Helena Meyer - Agosto de 2007

Monday, August 13, 2007

O menino e o trator

Era uma vez um menino que morava na roça, uma roça tão distante da cidade que tudo o que acontecia lá que não tinha a ver com galinhas, porcos, bois ou cavalos era um evento memorável.

Mesmo morando na roça, ou talvez por isso mesmo, o menino tinha a cabeça cheia de idéias mirabolantes. Sonhava muitas coisas, e tratava logo de torná-las realidade, de um jeito muito engenhoso e singelo. Ele adoraria que seu pai tivesse um carro, pra passear pelas estradinhas de barro, ir até a venda, e quem sabe passar um dia na cidade, desfilando pra baixo e pra cima, atrás dos ônibus e caminhões que rodavam por lá, a caminho de outras paragens. E quando chovesse, ele ficaria protegido dentro do carro, vendo a chuva se esparramar no pára-brisa, refletindo a luz dos faróis como se fossem mil caquinhos enquanto a névoa ia embaçando o vidro de dentro pra fora.

E esse carro existia, estacionado lá em baixo do cajueiro.
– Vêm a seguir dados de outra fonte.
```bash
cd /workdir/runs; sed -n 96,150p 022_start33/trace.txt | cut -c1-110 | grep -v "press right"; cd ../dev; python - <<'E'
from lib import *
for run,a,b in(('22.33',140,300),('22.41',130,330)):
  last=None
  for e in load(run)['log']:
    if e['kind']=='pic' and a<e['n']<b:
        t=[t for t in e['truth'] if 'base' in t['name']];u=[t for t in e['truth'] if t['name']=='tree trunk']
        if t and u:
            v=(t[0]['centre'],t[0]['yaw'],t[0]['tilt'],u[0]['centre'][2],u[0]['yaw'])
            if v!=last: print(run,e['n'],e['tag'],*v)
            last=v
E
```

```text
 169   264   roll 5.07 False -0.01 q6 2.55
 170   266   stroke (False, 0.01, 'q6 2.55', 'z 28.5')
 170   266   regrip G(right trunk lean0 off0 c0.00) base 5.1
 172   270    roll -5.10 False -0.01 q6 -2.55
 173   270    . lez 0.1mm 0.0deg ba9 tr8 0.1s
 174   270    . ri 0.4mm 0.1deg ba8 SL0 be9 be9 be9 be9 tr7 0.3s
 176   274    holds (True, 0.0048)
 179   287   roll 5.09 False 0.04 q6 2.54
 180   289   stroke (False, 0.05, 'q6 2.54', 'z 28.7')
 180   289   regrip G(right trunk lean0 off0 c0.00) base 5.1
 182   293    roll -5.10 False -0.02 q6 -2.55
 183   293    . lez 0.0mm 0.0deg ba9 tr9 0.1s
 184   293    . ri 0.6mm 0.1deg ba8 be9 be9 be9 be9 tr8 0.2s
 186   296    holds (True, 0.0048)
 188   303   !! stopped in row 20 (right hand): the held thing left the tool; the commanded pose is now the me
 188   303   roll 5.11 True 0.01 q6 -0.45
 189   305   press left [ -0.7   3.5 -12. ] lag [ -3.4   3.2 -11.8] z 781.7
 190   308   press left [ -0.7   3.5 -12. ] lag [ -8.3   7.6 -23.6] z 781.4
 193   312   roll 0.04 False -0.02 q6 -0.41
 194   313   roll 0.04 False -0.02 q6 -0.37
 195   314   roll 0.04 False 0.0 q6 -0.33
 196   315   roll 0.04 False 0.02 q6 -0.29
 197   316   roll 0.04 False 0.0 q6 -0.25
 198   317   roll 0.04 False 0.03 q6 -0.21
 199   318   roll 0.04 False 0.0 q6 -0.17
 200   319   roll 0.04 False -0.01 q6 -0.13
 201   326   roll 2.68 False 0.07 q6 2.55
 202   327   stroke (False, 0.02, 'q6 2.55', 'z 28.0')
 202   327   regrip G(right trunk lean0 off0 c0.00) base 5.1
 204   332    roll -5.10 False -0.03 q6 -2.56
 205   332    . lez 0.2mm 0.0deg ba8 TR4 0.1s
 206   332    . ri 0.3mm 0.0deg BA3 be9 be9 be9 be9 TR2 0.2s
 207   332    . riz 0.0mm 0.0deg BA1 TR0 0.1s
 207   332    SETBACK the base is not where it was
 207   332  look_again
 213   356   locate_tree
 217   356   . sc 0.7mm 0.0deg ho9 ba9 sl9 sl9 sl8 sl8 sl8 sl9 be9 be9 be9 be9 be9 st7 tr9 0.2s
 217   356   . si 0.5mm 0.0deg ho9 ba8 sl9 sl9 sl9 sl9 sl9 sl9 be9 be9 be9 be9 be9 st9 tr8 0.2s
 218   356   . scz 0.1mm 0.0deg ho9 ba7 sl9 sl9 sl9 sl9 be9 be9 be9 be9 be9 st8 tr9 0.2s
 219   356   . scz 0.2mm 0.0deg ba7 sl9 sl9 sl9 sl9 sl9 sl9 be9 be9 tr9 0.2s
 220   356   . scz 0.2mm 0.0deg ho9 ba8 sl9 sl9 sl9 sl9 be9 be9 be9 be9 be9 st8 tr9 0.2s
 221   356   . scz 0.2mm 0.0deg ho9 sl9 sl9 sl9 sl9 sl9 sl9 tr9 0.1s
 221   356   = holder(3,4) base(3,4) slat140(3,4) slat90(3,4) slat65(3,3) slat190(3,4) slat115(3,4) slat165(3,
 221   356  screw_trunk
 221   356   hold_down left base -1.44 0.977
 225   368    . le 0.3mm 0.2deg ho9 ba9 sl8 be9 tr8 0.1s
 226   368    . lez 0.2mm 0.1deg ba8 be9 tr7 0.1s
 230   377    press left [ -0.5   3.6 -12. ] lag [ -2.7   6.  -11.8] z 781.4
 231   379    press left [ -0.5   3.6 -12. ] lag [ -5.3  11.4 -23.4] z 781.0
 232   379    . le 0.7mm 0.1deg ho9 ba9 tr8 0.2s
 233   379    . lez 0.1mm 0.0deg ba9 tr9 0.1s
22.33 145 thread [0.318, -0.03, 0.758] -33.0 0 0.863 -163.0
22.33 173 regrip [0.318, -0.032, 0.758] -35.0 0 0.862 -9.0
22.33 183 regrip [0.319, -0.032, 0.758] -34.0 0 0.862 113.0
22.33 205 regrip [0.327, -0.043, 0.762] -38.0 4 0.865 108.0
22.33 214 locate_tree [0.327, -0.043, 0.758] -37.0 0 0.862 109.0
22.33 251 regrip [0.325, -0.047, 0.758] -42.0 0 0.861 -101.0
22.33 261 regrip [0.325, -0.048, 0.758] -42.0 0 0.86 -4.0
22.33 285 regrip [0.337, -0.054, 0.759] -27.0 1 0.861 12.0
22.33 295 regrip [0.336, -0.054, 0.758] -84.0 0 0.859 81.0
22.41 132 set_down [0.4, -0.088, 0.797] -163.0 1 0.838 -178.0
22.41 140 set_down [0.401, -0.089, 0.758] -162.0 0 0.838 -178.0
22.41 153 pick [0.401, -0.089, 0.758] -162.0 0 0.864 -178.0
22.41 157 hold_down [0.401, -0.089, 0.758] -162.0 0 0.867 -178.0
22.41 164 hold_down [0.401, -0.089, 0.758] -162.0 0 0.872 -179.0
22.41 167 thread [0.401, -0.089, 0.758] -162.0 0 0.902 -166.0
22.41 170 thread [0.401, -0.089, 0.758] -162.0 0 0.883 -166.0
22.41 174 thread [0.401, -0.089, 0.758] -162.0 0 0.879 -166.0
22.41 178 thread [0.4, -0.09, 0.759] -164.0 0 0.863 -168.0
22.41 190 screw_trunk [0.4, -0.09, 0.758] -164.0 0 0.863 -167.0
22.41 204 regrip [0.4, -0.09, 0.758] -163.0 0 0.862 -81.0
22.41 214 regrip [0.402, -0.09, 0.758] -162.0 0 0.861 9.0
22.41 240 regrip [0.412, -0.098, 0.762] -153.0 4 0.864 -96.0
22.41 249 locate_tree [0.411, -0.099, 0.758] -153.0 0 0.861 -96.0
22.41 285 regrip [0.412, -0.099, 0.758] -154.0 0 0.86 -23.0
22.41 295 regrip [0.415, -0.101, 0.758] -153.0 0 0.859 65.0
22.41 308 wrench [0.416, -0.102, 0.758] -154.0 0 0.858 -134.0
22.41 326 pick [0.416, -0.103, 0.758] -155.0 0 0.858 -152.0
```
As laterais eram um cercadinho feito com as tábuas que sobraram da construção do quartinho dos fundos, o teto era feito de lona escura, o pára-brisa, um pedaço de plástico transparente e o volante, a tampa de uma panela velha. Todo mundo podia entrar nesse carro, mesmo em dia de chuva, mas para isso ser possível era preciso estar em boas relações com o seu orgulhoso dono. Qualquer briga, mal-entendido ou pirraça era motivo suficiente para excluir amigos e vizinhos do privilégio de passear naquele milagre da tecnologia.

Sim, porque o menino era fascinado por tecnologia – tudo que tivesse engrenagem, motor, se movesse ou funcionasse de alguma maneira era motivo de curiosidade e observação atenta. E foi por isso que uma tragédia quase aconteceu. Um dia, a mãe do menino lhe pediu que olhasse a irmãzinha caçula, que estava tomando banho sentadinha numa bacia colocada sobre a mureta da varanda. Era coisa rápida, só enquanto ela ia buscar a toalha pra enxugar a menina. O menino, ciente da sua responsabilidade, chegou perto pra cumprir a ordem da mãe. Mas as tentações são imprevisíveis e irresistíveis. De repente ele ouviu um ronco de motor, e quando se virou pra olhar, lá estava um trator enorme, do tamanho de um dinossauro, com seu longo braço estendido pra frente, aplainando a terra, empurrando as pedras, preparando a estrada para receber mais uma camada de cascalho. Como perder esse espetáculo? Como não correr pra estrada pra ver passar essa criatura extraordinária que tinha pneus gigantescos, fazia um barulho ensurdecedor e exalava um cheiro de óleo queimado que ardia no nariz? Impossível, pelo menos pra o menino dessa história. Esquecido de sua tarefa, ele voou pra cancela e, com os olhos brilhando e o coração saltando no peito, concentrou toda a sua atenção naquela máquina poderosa. Quando voltou a vista pra mureta da varanda, não havia mais bacia, nem irmãzinha, nem nada... Só o choro agudo do bebêzinho estatelado no chão. Apavorado, o menino voltou correndo pra acudir, e deu de cara com sua mãe acalentando o bebê, que tinha um enorme galo na testa e berrava a plenos pulmões, tão alto que nem dava mais pra ouvir o ronco do trator se afastando lentamente.

-- Menino, eu não mandei você olhar sua irmã? O que deu na sua cabeça?!, pergunta a mãe, entre surpresa e zangada.

-- Mãe, foi o trator...

E mais nada precisou ser dito. Aquele trator passando ali na estradinha de barro causou no menino o mesmo impacto que um disco-voador causaria se aterrissasse no Maracanã. Hoje, já adulto, ele não se impressiona mais com tratores (e nem deixa mais bebês despencarem da mureta), mas ainda gosta de ver aviões levantando vôo, é fissurado por máquinas, sabe tudo sobre os sistemas de esgoto de Paris e está a par de todas as descobertas tecnológicas que aparecem. Quanto à irmãzinha, bem, ela ainda tem dois calombinhos na testa e se tornou surfista, pois cair na água não dói.